AGC Biologics has joined the Clinical Development Network of Orphan Therapeutics Accelerator (OTXL) as a manufacturing partner to support the development and commercialisation of therapies for ultra-rare diseases.

The collaboration expands an existing relationship between the organisations and is intended to strengthen manufacturing support for cell and gene therapy programmes. OTXL said its Orphan ClinDevNet network brings together partners focused on reducing barriers associated with clinical development, manufacturing continuity, and commercial access for rare disease therapies.

According to the companies, AGC Biologics will contribute manufacturing expertise in ex vivo gene therapies, lentiviral vector production, and autologous CD34+ hematopoietic stem and progenitor cell platforms. The partnership builds on AGC Biologics’ previous work with Fondazione Telethon and the development of WASKYRA™, a gene therapy approved in December 2025.

“AGC’s expertise in ex vivo gene therapies and its ability to scale production through commercial supply gives us a manufacturing foundation that can support not only WASKYRA but also additional shelved programmes we take on.”

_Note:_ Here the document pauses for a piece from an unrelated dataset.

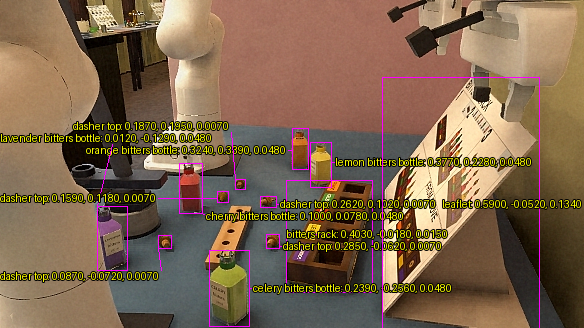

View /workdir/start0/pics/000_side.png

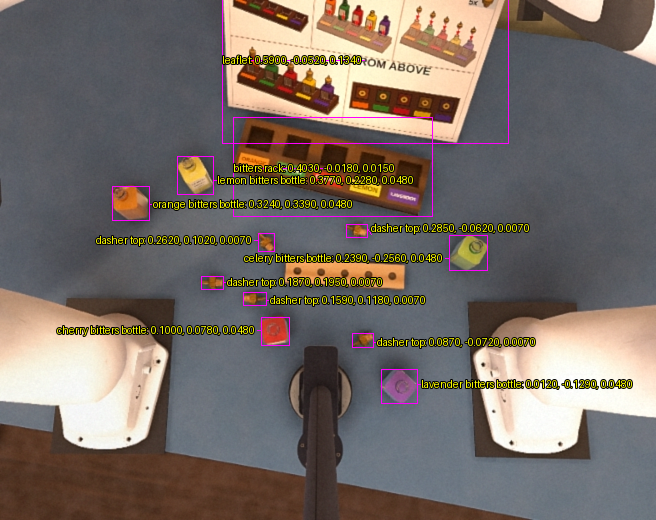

Craig Martin, CEO and Co-founder of Orphan Therapeutics Accelerator

AGC Biologics stated that its Milan facility has more than three decades of biologics manufacturing experience and has supported multiple viral vector and cell therapy approvals across the U.S. and Europe. The company said the collaboration aligns with its broader CDMO and contract manufacturing strategy focused on supporting commercially challenging therapies for small patient populations.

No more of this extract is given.